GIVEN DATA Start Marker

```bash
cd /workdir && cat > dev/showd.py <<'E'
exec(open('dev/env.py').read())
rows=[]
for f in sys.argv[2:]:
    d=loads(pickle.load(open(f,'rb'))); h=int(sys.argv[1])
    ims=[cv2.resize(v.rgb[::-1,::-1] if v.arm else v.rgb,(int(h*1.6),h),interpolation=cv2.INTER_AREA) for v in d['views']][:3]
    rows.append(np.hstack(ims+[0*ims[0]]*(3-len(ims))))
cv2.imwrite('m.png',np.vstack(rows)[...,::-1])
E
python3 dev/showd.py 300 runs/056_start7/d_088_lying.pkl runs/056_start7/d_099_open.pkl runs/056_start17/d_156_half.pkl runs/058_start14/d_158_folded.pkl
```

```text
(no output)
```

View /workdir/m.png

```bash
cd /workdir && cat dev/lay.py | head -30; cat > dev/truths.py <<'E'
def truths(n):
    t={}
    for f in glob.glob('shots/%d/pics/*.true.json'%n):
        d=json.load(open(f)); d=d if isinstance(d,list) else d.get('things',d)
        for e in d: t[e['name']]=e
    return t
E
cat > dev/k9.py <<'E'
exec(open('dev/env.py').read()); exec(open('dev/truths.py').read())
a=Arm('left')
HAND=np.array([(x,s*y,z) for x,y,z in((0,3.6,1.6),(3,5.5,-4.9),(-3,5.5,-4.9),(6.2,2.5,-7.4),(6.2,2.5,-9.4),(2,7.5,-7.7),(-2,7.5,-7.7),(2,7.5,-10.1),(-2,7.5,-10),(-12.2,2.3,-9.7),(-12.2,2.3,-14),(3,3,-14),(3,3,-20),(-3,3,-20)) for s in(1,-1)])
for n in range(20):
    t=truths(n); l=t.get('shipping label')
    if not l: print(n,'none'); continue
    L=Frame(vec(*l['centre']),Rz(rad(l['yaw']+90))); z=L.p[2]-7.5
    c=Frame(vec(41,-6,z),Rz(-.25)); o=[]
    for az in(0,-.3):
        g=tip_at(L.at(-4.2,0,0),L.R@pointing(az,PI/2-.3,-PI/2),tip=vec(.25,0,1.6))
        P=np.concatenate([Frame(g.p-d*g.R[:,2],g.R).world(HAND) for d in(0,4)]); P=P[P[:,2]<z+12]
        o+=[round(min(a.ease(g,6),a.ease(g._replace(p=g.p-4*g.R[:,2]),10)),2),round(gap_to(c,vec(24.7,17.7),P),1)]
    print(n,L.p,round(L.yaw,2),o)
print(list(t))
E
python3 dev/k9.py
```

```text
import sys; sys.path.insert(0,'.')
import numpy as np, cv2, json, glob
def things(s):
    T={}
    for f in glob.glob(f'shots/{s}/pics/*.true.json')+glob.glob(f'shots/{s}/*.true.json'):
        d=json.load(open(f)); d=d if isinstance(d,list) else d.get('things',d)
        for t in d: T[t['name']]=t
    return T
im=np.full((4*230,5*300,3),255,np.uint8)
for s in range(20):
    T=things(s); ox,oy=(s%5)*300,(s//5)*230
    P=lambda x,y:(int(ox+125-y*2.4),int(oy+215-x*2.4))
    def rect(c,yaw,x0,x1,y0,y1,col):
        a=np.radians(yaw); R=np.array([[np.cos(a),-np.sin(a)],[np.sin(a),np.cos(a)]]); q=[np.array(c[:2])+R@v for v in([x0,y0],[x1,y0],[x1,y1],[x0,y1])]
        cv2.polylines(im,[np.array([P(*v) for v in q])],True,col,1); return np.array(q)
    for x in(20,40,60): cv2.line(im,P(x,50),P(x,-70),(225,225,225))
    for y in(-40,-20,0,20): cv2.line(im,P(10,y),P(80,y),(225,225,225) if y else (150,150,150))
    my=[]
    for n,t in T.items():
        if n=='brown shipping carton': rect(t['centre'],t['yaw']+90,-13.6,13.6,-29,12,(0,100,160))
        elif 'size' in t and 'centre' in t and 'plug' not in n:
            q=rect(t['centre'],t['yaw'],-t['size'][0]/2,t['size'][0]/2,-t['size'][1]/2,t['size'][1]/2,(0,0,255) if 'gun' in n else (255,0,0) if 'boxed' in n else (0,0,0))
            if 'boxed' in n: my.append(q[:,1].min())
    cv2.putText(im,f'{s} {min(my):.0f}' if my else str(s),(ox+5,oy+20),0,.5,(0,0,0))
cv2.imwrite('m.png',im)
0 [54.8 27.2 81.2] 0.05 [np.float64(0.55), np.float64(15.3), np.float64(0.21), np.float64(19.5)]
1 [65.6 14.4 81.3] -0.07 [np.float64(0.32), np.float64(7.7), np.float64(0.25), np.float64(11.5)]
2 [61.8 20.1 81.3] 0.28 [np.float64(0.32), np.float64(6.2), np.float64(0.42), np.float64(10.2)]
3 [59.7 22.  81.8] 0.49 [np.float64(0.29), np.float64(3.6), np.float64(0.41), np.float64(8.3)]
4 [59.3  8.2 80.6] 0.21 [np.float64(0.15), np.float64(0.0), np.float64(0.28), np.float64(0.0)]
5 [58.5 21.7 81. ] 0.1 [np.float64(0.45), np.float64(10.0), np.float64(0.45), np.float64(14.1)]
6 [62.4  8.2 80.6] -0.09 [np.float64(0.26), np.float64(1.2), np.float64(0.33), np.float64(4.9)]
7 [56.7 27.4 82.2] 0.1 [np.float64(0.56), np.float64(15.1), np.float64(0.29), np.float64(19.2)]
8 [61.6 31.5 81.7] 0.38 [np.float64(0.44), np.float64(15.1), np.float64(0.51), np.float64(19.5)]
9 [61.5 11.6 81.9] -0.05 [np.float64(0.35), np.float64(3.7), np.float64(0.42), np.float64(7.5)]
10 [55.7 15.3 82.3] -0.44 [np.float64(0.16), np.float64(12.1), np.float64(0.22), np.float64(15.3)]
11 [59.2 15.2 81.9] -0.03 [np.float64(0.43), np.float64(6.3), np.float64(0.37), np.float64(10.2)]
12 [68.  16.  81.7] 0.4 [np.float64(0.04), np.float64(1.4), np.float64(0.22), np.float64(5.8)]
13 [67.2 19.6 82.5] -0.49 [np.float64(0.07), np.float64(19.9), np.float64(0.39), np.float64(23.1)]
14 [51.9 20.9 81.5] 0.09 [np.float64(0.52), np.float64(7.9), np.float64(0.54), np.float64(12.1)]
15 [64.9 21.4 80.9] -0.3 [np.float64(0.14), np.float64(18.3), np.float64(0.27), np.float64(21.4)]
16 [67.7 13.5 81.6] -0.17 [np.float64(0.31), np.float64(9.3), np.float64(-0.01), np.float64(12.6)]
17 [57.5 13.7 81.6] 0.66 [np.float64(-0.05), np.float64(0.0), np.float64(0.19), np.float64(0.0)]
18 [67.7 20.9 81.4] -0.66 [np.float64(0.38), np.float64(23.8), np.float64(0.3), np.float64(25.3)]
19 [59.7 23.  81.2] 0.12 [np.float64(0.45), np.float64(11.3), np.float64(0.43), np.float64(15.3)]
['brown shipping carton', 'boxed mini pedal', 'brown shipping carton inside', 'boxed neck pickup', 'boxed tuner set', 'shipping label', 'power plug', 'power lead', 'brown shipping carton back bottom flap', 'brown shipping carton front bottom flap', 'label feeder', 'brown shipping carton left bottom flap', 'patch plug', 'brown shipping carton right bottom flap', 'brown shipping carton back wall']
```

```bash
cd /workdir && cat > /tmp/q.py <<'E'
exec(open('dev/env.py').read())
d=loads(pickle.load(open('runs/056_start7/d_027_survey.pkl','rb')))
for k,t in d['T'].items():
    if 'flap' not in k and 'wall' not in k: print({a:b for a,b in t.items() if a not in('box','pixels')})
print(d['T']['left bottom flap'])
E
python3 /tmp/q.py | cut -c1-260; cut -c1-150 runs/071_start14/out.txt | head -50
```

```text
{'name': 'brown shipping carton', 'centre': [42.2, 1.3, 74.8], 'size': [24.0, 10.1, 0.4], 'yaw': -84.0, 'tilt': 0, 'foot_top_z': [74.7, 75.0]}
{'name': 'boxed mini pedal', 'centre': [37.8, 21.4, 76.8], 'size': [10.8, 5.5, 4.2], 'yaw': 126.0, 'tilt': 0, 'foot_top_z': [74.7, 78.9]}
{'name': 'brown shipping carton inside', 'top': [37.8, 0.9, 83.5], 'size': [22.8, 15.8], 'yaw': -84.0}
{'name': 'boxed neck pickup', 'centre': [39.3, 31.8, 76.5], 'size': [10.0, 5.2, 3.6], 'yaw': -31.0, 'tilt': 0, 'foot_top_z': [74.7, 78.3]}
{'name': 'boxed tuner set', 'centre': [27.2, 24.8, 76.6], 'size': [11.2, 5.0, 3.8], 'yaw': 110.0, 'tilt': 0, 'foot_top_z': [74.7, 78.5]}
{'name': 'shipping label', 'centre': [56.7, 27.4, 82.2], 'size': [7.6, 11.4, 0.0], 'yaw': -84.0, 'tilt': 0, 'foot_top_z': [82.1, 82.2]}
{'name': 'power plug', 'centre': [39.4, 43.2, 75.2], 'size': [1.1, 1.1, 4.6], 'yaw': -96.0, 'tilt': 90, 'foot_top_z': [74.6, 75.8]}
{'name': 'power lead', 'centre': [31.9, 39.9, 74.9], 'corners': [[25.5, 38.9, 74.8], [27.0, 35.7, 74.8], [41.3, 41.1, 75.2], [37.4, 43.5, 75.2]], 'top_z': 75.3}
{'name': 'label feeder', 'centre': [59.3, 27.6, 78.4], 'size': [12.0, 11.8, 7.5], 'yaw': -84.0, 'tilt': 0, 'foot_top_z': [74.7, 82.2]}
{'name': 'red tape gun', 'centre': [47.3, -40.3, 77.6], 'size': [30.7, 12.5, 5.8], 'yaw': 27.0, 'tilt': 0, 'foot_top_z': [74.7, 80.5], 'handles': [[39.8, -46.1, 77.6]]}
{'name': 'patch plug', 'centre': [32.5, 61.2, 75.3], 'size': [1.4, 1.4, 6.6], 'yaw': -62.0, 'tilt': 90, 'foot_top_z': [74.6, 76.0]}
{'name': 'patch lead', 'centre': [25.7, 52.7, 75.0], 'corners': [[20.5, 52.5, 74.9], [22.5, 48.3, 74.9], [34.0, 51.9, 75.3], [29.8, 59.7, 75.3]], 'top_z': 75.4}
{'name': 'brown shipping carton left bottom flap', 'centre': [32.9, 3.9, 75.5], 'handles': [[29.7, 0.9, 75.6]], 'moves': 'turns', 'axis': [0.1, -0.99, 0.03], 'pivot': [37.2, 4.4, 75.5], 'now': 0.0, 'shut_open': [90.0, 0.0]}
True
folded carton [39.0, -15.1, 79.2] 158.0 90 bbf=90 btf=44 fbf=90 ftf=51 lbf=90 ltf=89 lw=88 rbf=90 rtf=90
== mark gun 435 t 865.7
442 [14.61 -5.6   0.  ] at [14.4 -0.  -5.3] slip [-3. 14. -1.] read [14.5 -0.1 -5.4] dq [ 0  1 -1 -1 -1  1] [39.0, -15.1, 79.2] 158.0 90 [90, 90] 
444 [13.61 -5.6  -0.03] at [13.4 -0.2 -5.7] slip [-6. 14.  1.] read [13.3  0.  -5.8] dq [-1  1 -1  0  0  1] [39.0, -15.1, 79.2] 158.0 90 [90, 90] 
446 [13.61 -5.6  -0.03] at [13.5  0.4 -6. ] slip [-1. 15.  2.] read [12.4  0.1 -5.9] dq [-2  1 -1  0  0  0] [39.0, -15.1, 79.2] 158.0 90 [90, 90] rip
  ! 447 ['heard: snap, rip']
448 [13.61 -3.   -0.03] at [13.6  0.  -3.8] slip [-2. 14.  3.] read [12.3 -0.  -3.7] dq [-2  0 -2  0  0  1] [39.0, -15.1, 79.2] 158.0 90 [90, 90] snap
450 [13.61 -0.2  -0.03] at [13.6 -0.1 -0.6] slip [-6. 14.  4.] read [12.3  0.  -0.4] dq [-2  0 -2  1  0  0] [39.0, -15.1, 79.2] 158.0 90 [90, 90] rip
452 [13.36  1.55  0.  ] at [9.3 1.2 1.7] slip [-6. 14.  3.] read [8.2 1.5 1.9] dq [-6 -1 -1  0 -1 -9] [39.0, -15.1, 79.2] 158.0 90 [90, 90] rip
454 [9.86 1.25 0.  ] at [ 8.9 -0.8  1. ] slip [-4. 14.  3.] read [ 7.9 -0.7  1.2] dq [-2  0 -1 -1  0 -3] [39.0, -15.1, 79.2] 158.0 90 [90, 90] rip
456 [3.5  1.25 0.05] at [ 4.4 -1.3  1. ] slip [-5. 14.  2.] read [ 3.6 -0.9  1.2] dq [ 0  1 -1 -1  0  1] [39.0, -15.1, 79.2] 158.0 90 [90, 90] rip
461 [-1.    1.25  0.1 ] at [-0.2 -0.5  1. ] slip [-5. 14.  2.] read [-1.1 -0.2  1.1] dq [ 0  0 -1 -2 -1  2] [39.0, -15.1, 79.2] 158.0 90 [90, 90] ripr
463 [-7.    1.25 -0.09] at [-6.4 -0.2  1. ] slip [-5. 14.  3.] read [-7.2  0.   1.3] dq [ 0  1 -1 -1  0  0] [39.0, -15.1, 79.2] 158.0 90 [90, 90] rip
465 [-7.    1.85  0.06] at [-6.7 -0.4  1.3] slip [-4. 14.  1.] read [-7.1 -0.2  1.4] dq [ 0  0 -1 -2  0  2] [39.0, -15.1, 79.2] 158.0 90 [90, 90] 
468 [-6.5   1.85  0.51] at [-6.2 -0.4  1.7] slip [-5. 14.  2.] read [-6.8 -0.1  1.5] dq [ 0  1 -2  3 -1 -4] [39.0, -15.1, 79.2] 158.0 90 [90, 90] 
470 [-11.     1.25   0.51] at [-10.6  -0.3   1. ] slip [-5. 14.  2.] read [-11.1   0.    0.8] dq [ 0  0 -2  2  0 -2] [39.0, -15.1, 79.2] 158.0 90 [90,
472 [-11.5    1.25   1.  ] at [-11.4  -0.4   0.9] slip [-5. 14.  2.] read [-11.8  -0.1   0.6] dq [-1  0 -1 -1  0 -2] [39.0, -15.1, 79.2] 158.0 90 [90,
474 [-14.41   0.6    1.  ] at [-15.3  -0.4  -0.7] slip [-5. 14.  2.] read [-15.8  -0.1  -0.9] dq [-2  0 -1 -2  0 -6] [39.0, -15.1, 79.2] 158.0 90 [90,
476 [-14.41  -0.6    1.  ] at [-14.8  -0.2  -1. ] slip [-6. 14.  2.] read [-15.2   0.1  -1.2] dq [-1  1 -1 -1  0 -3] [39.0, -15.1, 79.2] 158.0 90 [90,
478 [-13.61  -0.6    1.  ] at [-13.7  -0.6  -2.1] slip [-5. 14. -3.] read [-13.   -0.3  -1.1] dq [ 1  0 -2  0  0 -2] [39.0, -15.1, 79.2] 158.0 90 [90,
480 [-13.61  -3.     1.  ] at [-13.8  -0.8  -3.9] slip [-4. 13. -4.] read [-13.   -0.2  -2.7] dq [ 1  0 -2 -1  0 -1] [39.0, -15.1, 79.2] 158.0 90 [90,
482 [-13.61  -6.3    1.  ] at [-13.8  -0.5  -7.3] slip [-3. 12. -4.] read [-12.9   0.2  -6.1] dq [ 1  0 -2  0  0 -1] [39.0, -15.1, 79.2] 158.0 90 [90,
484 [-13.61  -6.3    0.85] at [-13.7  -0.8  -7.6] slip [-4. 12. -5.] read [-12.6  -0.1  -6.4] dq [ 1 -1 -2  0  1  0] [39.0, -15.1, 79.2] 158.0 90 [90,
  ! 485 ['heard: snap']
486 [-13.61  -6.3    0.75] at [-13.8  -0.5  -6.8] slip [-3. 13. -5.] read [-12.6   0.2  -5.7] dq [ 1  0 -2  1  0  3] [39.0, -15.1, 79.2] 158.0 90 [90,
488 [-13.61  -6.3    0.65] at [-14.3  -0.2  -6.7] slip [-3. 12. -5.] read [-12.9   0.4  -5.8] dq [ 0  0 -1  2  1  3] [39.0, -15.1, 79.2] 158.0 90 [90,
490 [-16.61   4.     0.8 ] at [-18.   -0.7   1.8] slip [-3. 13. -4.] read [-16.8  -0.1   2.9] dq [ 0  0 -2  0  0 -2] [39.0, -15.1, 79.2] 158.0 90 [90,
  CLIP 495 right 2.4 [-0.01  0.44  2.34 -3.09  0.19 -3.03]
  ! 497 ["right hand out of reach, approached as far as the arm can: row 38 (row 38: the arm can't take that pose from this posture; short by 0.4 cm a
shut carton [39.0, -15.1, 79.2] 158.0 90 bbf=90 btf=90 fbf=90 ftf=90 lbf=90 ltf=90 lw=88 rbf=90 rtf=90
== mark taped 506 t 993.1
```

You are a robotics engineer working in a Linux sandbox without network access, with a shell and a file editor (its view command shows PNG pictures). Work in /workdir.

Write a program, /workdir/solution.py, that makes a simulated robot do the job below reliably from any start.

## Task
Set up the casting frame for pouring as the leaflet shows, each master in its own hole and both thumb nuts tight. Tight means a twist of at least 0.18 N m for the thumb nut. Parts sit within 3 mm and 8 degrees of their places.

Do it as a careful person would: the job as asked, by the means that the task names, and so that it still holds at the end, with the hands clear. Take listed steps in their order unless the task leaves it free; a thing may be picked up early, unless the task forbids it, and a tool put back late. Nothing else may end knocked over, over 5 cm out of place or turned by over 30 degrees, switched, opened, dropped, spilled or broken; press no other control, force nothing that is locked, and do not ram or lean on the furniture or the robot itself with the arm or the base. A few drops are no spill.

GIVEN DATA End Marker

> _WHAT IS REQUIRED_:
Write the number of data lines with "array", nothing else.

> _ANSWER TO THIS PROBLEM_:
3